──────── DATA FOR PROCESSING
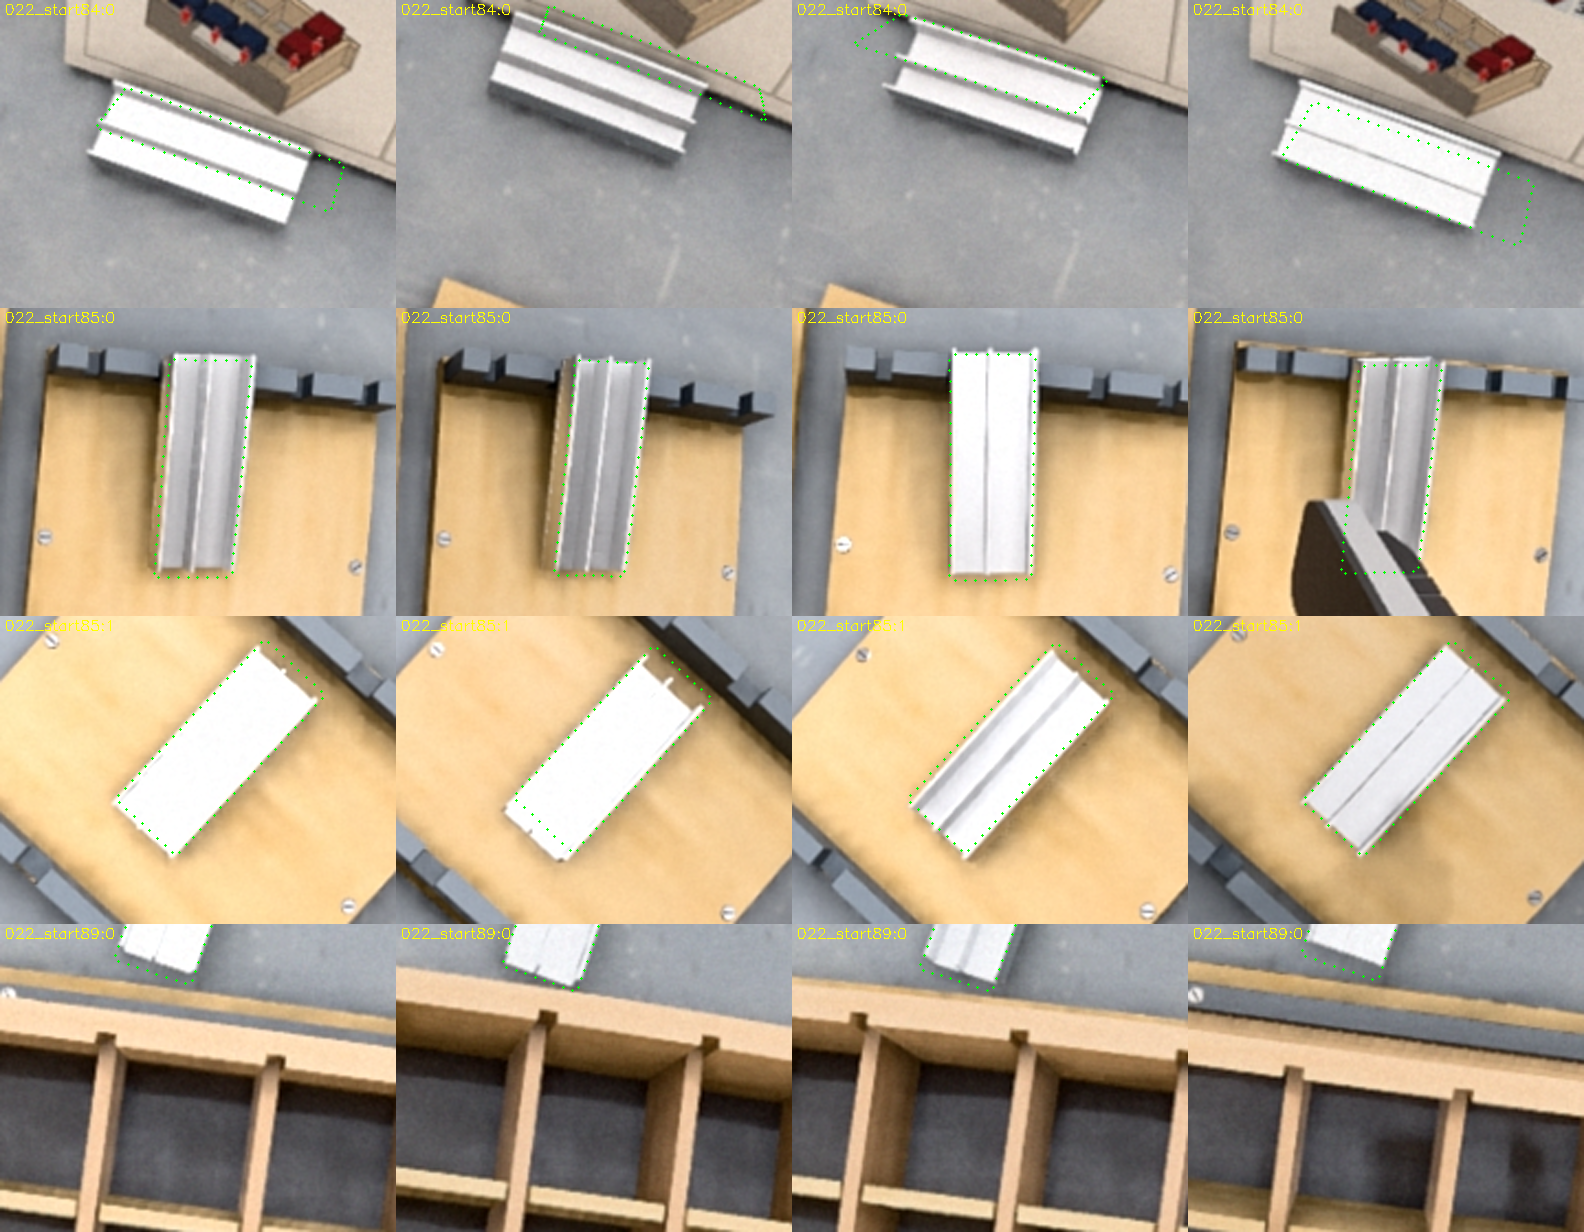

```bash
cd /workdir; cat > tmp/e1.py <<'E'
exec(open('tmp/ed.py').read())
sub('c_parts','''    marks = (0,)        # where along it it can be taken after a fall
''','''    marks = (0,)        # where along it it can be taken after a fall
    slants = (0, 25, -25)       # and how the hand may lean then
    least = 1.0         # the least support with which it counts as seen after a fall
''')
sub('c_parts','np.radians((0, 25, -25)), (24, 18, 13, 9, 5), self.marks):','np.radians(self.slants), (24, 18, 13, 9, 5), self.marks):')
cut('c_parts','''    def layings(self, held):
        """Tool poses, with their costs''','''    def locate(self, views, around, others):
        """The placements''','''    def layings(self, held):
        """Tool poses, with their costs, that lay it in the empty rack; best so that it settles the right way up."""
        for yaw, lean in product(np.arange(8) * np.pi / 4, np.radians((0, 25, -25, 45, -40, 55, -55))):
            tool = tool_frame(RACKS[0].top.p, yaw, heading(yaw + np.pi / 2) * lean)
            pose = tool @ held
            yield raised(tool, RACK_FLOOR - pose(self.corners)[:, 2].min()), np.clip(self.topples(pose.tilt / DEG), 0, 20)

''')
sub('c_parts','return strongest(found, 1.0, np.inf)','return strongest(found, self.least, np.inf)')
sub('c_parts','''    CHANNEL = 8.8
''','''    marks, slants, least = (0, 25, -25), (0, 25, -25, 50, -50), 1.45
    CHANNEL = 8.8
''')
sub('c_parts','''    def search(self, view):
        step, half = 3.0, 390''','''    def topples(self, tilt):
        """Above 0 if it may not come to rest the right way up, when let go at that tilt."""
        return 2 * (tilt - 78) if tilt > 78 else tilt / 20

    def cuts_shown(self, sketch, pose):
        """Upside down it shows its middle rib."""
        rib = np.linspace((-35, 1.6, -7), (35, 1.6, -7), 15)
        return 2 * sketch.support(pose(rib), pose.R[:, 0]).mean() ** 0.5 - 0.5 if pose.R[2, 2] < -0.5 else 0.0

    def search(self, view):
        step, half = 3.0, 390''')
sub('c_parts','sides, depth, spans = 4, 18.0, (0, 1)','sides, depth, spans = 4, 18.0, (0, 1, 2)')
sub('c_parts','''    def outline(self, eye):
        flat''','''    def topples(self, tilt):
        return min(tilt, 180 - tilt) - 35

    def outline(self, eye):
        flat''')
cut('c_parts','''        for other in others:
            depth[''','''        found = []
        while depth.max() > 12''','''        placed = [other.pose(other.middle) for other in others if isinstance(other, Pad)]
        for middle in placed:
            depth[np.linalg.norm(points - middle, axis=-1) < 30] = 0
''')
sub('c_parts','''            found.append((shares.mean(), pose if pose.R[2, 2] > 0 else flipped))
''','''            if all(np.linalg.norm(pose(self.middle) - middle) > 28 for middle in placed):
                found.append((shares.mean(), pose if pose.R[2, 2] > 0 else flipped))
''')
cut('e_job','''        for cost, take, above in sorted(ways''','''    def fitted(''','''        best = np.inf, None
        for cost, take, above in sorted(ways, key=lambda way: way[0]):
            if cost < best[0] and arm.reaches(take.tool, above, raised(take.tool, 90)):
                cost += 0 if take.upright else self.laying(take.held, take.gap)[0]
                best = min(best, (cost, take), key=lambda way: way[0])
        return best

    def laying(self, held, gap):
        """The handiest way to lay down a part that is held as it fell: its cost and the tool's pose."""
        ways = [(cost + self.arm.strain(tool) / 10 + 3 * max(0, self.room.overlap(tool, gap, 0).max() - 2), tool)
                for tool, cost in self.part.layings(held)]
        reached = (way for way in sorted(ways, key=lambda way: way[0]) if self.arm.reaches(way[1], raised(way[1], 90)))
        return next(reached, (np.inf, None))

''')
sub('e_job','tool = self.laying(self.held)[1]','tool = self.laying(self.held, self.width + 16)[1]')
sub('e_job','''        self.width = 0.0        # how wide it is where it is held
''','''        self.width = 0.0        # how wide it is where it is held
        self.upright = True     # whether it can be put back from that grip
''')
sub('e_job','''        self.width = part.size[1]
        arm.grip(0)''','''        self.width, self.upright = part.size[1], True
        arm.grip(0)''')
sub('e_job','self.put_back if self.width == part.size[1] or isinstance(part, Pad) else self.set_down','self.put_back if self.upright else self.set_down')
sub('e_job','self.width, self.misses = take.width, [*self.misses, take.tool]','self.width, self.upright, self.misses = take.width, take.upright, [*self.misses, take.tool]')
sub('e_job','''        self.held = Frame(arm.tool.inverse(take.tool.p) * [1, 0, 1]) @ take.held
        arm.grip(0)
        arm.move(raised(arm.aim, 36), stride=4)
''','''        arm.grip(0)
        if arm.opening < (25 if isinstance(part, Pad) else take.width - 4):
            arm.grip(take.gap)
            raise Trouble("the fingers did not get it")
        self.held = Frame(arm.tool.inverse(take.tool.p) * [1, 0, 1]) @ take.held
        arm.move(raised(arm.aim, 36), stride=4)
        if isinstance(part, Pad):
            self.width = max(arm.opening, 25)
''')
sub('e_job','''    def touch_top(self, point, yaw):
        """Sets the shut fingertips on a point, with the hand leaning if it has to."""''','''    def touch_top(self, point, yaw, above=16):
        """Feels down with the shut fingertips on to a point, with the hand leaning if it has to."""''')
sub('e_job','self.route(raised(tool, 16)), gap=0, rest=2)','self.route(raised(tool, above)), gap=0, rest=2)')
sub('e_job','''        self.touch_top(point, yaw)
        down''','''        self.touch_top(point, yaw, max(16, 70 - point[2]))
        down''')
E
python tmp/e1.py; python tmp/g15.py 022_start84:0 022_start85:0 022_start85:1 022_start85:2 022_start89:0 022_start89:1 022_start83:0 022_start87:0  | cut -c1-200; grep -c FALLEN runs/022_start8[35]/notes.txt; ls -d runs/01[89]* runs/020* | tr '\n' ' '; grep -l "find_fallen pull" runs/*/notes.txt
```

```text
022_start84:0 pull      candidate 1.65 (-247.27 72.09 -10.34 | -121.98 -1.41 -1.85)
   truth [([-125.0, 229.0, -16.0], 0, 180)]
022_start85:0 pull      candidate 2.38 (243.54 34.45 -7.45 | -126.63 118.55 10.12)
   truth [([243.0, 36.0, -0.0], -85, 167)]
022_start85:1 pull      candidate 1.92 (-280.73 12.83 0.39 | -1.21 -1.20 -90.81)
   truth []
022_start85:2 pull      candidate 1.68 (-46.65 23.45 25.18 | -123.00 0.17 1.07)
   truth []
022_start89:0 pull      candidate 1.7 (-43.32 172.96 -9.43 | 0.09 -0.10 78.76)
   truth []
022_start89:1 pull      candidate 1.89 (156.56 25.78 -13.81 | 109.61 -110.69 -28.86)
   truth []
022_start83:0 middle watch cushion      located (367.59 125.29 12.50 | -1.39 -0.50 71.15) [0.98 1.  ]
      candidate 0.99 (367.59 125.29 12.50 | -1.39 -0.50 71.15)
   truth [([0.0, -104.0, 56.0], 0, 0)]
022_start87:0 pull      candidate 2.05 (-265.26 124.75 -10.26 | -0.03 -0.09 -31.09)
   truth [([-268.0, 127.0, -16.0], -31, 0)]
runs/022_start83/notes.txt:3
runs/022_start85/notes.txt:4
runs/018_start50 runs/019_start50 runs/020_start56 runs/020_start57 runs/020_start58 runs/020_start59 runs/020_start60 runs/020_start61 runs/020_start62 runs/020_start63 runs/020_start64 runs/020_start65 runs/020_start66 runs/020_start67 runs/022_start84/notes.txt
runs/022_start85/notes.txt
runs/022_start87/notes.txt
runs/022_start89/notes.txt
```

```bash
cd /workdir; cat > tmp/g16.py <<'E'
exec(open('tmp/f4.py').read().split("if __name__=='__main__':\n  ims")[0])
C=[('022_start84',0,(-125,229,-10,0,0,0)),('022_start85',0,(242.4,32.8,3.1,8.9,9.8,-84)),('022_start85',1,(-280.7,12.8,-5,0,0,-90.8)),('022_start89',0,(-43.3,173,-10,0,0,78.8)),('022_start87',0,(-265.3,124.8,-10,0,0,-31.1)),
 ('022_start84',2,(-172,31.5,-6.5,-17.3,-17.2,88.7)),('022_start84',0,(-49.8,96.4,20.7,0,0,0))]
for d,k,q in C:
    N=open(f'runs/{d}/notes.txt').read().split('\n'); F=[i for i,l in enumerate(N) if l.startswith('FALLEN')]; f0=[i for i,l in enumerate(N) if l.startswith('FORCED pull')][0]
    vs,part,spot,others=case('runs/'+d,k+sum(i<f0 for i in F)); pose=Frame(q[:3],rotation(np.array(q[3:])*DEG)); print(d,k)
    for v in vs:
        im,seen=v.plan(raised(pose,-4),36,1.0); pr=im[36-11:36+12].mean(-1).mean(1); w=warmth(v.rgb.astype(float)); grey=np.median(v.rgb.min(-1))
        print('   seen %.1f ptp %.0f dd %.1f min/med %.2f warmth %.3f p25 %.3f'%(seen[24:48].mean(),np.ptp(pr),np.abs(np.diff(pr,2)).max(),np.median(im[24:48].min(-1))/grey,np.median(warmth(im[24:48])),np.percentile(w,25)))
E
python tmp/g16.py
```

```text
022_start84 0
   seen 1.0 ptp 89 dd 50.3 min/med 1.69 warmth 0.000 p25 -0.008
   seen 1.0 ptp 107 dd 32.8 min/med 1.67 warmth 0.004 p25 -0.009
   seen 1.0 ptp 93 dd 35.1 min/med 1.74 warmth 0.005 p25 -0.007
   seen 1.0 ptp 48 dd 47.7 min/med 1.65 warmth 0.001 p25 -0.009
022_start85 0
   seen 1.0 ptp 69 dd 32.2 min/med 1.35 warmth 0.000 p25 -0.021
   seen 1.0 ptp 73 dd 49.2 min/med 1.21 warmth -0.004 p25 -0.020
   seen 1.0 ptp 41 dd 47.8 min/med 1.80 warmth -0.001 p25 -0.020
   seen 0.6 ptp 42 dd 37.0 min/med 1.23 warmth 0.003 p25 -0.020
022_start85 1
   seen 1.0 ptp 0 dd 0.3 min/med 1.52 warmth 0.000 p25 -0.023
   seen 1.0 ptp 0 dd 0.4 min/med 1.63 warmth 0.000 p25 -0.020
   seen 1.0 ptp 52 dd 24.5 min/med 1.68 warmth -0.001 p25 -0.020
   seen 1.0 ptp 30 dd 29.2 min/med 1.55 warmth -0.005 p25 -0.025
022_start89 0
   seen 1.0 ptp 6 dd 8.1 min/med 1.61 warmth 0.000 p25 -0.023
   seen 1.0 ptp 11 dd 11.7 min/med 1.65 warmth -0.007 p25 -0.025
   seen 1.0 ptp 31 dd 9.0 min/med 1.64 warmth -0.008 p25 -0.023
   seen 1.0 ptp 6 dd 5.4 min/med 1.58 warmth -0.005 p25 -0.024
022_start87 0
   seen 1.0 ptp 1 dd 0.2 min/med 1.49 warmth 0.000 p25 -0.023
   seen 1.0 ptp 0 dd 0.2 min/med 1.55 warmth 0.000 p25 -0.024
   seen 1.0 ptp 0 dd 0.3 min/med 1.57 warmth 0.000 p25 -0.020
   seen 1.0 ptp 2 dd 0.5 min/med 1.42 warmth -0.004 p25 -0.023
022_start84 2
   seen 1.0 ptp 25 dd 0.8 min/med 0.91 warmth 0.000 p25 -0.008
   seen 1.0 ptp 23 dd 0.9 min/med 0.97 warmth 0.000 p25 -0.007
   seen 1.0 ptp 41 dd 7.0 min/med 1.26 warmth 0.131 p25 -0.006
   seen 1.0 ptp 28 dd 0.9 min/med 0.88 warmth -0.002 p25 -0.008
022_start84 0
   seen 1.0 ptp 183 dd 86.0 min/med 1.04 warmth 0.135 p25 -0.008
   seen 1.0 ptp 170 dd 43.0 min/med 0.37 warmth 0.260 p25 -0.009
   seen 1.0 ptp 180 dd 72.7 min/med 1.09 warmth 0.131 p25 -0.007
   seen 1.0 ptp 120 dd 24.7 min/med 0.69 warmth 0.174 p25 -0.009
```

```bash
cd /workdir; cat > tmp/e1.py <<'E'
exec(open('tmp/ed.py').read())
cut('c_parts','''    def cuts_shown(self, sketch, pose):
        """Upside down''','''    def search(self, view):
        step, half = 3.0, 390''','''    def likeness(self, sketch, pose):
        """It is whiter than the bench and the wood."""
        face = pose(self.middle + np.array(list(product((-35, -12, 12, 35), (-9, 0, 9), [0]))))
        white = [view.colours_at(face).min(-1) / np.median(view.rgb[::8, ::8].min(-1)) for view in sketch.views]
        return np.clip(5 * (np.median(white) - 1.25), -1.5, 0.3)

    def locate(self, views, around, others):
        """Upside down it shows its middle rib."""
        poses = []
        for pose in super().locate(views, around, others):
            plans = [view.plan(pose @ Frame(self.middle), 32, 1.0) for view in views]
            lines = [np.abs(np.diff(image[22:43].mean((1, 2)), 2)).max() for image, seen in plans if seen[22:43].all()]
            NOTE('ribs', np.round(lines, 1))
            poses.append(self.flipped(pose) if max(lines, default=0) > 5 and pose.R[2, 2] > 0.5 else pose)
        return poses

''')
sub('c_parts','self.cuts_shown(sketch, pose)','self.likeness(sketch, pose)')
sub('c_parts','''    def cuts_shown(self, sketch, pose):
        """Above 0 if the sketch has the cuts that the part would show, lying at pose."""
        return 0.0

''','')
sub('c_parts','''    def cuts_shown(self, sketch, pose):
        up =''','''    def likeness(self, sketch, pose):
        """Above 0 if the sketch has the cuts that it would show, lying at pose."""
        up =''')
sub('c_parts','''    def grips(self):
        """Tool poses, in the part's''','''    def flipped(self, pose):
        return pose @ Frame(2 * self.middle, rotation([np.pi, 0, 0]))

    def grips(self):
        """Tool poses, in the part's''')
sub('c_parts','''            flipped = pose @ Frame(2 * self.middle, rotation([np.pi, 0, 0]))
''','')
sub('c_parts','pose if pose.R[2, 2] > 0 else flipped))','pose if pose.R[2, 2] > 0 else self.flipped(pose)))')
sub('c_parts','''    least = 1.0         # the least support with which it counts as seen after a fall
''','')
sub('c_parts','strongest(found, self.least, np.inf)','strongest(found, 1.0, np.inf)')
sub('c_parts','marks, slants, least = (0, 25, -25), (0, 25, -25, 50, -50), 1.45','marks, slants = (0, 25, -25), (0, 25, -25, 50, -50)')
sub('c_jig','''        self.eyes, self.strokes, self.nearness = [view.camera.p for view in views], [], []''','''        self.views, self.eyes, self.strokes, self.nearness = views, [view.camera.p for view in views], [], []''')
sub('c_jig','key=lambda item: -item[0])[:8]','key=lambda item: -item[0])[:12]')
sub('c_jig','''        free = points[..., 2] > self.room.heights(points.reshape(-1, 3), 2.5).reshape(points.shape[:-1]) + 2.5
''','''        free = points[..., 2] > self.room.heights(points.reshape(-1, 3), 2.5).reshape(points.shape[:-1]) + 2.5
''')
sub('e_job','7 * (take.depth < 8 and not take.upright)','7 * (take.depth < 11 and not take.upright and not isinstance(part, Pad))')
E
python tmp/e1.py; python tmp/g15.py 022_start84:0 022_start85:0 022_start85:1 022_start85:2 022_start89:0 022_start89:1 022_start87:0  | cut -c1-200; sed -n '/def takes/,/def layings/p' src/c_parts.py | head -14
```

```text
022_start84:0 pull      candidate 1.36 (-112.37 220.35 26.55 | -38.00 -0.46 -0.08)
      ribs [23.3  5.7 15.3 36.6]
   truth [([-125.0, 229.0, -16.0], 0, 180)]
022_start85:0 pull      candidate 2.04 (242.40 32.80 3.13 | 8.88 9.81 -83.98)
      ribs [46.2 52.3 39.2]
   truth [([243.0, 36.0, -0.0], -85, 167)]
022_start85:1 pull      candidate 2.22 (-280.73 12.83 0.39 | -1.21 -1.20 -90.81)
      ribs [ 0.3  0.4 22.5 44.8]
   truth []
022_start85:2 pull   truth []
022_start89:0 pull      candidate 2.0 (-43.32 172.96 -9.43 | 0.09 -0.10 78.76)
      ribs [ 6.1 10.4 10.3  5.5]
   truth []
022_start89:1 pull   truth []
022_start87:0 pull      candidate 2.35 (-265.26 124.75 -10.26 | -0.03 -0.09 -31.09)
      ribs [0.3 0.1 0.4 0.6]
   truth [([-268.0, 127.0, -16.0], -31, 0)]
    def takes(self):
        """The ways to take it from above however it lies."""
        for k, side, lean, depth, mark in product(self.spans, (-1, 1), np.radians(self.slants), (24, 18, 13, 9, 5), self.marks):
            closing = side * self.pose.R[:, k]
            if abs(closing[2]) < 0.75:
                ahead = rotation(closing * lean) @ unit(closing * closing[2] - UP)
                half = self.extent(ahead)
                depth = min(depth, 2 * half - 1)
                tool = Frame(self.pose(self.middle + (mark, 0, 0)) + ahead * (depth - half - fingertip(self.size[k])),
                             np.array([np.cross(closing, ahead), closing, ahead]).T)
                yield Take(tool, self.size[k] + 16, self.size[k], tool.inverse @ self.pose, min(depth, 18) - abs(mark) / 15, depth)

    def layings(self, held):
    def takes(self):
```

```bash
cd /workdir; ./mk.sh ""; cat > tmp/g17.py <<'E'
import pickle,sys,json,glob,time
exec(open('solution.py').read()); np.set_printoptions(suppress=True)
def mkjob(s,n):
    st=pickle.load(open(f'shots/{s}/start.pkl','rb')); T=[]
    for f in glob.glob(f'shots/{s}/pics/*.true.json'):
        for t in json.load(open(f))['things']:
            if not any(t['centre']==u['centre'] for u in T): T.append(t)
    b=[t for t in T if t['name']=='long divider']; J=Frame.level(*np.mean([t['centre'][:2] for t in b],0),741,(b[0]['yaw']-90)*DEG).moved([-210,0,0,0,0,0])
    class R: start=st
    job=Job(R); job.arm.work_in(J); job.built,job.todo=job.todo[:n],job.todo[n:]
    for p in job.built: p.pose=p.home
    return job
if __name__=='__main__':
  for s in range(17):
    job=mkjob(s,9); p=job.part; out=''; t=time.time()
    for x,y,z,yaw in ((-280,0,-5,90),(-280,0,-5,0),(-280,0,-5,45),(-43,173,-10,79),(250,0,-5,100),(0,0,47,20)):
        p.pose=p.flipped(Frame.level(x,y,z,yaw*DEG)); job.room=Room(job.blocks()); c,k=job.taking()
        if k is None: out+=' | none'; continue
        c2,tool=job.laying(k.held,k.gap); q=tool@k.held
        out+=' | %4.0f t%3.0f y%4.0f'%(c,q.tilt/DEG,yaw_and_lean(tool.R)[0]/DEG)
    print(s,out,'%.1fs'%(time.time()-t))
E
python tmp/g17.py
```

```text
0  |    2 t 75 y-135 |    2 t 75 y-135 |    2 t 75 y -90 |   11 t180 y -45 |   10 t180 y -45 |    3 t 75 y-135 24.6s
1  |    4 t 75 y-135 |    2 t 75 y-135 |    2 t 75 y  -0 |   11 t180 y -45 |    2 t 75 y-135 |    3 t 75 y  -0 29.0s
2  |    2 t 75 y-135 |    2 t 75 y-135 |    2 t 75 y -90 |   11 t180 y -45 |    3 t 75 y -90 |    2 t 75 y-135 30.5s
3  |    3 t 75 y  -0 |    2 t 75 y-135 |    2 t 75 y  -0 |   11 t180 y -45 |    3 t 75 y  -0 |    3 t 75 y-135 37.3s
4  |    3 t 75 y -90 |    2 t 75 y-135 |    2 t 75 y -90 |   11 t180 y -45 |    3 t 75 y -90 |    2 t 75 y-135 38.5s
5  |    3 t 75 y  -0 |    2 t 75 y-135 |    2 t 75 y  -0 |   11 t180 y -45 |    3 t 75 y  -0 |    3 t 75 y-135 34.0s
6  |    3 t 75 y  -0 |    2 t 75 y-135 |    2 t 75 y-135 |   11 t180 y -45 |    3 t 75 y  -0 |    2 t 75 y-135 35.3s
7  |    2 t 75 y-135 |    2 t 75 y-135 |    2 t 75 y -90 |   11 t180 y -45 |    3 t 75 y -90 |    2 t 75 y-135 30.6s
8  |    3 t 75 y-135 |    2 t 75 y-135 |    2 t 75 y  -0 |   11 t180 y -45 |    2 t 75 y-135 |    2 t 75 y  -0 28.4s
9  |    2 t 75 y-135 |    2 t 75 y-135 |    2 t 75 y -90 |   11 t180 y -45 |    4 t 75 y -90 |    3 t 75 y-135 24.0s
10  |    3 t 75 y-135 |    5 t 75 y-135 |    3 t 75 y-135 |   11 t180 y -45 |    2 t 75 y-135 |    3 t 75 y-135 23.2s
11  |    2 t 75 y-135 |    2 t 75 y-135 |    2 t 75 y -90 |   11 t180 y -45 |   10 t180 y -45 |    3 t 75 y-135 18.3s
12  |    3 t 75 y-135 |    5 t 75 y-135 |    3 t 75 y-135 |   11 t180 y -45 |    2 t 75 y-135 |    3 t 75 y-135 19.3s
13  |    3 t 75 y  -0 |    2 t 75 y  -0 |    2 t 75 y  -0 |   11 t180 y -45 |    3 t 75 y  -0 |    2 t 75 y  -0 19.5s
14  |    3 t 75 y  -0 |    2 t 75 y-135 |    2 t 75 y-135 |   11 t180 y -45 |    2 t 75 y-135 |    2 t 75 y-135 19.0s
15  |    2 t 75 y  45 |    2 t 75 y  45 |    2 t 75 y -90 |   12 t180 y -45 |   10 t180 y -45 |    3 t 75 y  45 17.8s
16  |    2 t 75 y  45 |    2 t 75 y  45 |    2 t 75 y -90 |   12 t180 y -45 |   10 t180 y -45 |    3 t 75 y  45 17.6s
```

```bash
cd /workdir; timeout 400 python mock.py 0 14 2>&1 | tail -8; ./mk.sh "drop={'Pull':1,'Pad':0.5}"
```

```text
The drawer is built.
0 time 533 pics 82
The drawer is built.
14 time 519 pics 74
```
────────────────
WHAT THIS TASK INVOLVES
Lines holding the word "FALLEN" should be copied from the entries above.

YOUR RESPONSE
python tmp/e1.py; python tmp/g15.py 022_start84:0 022_start85:0 022_start85:1 022_start85:2 022_start89:0 022_start89:1 022_start83:0 022_start87:0  | cut -c1-200; grep -c FALLEN runs/022_start8[35]/notes.txt; ls -d runs/01[89]* runs/020* | tr '\n' ' '; grep -l "find_fallen pull" runs/*/notes.txt
    N=open(f'runs/{d}/notes.txt').read().split('\n'); F=[i for i,l in enumerate(N) if l.startswith('FALLEN')]; f0=[i for i,l in enumerate(N) if l.startswith('FORCED pull')][0]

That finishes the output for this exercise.